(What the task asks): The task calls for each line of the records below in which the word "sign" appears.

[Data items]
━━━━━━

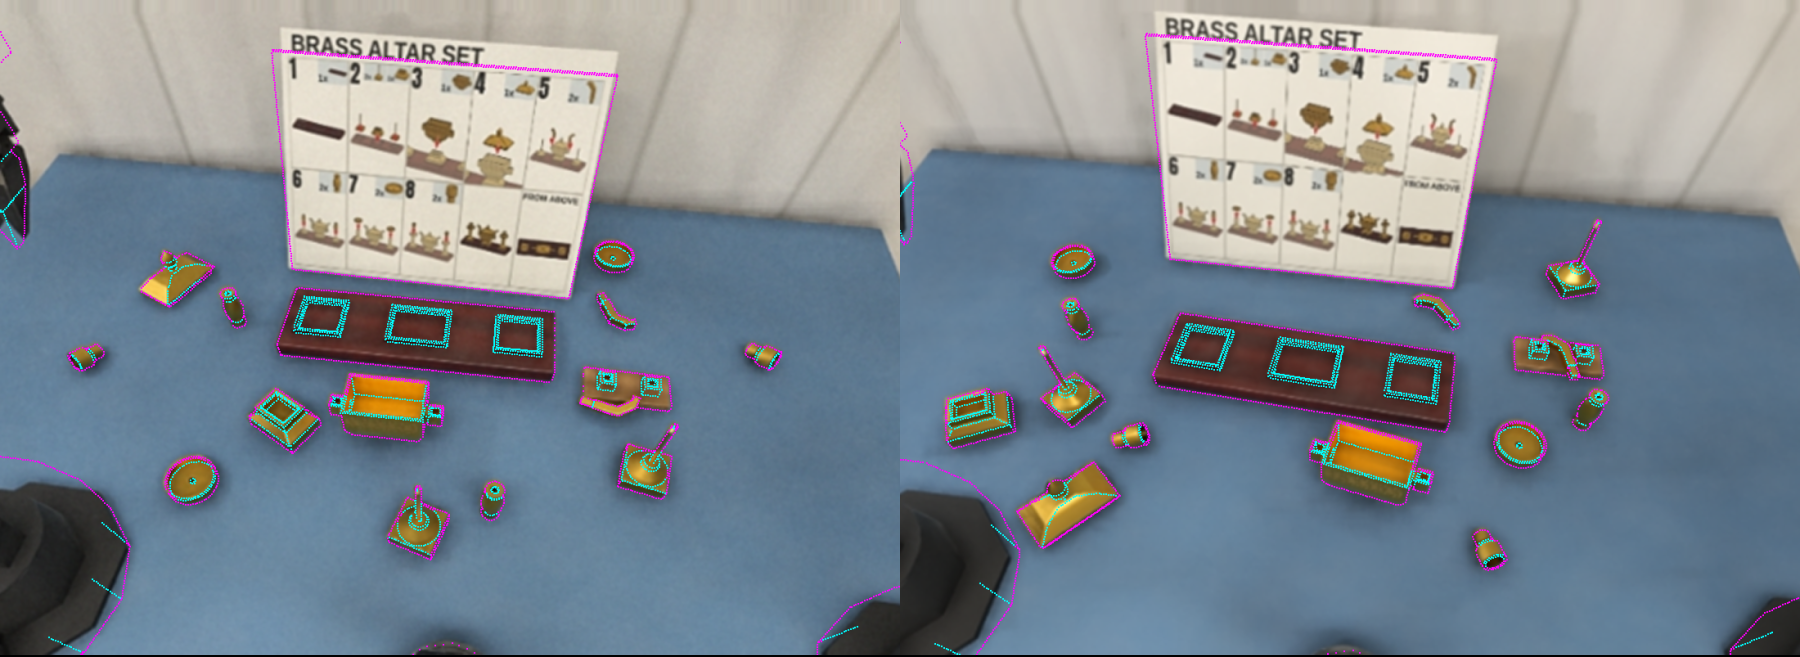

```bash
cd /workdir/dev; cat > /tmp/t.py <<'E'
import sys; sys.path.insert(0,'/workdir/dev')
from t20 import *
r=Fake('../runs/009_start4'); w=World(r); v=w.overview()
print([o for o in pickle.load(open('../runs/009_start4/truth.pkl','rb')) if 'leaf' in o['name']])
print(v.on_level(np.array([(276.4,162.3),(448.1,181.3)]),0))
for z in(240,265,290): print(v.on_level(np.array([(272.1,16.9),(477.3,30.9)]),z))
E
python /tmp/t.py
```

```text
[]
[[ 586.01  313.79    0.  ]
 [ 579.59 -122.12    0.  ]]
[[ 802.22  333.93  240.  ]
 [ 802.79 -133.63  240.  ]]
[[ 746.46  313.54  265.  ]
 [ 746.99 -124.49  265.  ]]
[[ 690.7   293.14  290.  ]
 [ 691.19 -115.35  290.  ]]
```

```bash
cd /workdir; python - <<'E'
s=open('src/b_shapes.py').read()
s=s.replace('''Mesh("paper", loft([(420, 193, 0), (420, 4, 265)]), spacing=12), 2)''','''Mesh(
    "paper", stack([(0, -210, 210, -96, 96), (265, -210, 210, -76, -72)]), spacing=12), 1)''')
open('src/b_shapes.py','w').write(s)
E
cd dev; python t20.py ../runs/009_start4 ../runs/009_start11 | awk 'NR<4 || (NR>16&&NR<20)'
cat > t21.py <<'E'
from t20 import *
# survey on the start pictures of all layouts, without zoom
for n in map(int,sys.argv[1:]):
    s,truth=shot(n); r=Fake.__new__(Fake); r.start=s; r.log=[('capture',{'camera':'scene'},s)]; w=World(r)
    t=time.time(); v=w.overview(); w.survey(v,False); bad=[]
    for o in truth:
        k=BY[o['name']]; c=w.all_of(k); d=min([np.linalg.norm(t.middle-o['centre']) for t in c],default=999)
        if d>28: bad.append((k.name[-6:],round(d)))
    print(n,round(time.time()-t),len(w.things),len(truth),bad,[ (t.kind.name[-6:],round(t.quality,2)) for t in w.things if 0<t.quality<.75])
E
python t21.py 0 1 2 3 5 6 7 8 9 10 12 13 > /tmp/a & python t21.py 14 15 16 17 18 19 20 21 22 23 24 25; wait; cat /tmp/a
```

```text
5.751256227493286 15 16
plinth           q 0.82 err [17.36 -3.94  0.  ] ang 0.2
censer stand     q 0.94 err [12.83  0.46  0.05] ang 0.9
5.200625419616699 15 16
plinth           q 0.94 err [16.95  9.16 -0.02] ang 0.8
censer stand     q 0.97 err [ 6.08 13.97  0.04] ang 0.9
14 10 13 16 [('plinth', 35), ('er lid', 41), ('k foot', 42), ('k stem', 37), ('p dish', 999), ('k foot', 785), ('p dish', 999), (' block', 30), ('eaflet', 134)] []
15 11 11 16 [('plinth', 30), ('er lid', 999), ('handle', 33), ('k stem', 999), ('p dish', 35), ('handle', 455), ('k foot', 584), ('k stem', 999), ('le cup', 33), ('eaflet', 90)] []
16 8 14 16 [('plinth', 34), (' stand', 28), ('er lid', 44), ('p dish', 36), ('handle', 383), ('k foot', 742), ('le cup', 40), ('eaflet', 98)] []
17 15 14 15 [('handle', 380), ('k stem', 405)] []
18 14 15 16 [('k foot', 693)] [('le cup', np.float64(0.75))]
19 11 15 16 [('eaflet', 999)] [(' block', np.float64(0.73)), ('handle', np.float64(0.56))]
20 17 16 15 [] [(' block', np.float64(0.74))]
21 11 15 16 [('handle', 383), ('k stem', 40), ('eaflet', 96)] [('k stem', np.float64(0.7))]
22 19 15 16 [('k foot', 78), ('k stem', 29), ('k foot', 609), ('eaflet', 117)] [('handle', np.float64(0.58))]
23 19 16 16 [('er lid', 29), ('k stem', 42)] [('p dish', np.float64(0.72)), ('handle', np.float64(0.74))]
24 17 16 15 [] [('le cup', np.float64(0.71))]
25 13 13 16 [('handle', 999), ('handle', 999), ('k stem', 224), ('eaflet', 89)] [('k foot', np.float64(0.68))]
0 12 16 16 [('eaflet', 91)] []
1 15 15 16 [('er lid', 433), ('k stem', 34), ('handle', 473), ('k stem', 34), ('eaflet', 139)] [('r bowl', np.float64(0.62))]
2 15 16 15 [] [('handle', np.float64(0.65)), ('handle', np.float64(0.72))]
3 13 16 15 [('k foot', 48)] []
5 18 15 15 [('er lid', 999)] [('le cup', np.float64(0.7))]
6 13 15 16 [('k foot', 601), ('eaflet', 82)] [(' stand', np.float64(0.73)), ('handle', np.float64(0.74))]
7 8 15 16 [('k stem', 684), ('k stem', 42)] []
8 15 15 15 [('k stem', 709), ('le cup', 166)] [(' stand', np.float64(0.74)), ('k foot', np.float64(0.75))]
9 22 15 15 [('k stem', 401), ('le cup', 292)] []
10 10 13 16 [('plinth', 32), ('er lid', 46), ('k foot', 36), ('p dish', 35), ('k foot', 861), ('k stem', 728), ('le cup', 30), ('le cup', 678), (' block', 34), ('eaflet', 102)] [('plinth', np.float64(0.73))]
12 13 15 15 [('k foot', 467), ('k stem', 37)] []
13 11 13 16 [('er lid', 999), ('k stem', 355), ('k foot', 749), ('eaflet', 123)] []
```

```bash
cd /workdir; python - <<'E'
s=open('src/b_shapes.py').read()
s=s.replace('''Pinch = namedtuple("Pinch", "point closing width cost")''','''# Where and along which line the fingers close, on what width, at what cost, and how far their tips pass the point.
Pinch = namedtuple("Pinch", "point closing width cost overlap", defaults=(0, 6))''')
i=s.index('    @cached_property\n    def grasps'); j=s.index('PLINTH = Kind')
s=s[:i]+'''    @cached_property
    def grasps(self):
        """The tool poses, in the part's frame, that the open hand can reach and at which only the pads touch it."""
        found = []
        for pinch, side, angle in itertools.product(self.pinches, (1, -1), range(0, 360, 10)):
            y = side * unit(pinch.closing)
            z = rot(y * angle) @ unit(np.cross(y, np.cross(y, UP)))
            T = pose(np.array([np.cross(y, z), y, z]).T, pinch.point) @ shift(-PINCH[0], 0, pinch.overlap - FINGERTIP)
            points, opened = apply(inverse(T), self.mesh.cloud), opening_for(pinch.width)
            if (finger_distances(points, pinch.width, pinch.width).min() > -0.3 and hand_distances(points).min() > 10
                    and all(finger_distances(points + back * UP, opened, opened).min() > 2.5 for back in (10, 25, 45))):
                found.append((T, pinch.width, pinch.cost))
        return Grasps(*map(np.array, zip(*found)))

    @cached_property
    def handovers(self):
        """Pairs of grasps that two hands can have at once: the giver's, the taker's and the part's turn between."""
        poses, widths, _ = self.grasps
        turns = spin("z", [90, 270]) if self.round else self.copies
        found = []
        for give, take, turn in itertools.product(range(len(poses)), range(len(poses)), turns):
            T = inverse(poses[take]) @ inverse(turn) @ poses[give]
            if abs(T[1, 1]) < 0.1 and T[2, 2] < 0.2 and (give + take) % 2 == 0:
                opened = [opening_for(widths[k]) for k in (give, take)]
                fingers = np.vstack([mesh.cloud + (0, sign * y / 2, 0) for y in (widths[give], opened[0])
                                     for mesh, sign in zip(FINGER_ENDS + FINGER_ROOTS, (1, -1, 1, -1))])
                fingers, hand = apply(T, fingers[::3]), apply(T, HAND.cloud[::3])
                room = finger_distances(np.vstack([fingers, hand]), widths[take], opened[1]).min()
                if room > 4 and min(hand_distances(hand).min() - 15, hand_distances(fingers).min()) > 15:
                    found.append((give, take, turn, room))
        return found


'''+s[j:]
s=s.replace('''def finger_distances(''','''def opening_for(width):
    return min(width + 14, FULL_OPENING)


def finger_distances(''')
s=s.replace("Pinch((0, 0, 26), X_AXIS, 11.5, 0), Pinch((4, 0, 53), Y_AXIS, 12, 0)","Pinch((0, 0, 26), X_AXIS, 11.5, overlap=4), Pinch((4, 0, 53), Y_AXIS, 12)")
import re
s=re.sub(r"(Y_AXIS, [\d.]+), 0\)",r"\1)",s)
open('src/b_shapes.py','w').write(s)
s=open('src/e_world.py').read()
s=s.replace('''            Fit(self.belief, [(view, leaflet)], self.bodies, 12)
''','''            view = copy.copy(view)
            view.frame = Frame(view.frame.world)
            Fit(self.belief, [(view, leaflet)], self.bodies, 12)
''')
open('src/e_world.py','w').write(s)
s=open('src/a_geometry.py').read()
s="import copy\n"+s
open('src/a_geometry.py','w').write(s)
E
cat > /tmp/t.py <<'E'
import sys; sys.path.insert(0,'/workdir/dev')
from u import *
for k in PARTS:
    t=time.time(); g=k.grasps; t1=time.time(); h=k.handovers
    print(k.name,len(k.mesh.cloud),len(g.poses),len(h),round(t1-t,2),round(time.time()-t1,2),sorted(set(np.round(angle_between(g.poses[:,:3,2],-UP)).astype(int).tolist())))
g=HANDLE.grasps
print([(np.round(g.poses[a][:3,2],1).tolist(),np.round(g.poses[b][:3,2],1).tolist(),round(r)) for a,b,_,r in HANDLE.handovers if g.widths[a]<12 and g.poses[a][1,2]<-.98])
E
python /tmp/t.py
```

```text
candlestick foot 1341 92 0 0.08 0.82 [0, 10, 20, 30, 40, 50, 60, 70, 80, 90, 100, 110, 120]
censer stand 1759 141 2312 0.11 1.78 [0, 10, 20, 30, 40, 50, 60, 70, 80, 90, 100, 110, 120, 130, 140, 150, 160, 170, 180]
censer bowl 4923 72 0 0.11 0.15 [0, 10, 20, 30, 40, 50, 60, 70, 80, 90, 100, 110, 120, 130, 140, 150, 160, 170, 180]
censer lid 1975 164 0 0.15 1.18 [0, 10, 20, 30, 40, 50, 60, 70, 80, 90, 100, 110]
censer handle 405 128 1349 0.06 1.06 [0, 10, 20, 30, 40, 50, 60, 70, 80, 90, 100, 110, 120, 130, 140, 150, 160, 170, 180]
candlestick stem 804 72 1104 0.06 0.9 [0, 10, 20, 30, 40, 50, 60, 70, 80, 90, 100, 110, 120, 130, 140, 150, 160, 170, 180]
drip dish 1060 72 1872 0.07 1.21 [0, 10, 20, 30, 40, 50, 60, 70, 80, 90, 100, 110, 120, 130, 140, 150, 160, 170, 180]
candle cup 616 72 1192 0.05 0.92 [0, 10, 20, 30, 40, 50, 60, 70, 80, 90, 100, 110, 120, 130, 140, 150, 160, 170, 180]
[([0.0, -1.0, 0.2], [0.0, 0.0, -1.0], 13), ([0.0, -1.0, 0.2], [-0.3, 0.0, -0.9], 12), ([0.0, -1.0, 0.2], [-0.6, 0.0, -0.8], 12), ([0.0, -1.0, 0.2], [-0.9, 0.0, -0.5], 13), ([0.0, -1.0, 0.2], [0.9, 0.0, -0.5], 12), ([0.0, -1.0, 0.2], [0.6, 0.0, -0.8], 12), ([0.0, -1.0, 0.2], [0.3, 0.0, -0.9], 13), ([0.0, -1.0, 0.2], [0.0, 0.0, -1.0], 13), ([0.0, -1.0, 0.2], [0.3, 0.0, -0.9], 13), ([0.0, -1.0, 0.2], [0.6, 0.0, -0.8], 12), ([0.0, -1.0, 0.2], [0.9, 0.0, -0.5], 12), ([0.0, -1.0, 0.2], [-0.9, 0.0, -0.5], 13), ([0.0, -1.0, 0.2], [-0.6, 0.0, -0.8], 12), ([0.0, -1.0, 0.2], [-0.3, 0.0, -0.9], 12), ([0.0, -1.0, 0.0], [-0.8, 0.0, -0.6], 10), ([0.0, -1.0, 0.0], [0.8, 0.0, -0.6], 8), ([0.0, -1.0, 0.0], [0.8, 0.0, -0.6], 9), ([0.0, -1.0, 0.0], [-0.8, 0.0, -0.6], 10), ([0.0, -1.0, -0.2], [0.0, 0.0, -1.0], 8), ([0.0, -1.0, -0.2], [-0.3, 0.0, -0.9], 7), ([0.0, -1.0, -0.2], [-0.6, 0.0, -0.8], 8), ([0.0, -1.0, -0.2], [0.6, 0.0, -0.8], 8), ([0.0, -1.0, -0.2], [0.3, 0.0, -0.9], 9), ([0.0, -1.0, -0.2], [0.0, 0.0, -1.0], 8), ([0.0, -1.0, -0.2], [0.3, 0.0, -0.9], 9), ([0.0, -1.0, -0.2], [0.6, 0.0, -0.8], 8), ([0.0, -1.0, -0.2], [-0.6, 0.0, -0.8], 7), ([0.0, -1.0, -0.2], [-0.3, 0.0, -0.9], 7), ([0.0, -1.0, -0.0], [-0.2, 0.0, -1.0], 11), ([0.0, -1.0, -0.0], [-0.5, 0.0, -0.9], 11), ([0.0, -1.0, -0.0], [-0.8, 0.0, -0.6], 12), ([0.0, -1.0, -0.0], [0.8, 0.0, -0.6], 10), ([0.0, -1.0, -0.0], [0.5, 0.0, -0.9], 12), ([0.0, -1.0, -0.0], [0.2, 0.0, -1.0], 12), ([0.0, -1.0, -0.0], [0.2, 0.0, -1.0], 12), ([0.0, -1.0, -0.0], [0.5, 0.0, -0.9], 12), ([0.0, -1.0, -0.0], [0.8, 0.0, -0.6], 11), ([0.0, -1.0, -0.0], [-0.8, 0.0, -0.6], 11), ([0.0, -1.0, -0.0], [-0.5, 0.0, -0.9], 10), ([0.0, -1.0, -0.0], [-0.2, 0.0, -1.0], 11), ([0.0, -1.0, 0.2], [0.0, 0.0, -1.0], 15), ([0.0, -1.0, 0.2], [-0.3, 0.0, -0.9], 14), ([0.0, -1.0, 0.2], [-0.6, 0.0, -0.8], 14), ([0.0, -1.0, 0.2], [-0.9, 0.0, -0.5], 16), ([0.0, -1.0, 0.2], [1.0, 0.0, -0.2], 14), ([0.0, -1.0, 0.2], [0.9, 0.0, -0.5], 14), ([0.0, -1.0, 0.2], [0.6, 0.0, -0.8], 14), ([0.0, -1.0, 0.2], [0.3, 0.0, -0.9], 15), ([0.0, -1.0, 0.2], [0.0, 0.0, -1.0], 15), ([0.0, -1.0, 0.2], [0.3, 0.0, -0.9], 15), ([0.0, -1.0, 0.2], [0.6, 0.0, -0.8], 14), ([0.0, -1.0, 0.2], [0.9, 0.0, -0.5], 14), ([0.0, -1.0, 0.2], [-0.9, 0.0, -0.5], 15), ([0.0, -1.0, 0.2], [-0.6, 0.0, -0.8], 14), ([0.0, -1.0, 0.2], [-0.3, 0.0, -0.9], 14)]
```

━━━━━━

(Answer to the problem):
                fingers = np.vstack([mesh.cloud + (0, sign * y / 2, 0) for y in (widths[give], opened[0])
                                     for mesh, sign in zip(FINGER_ENDS + FINGER_ROOTS, (1, -1, 1, -1))])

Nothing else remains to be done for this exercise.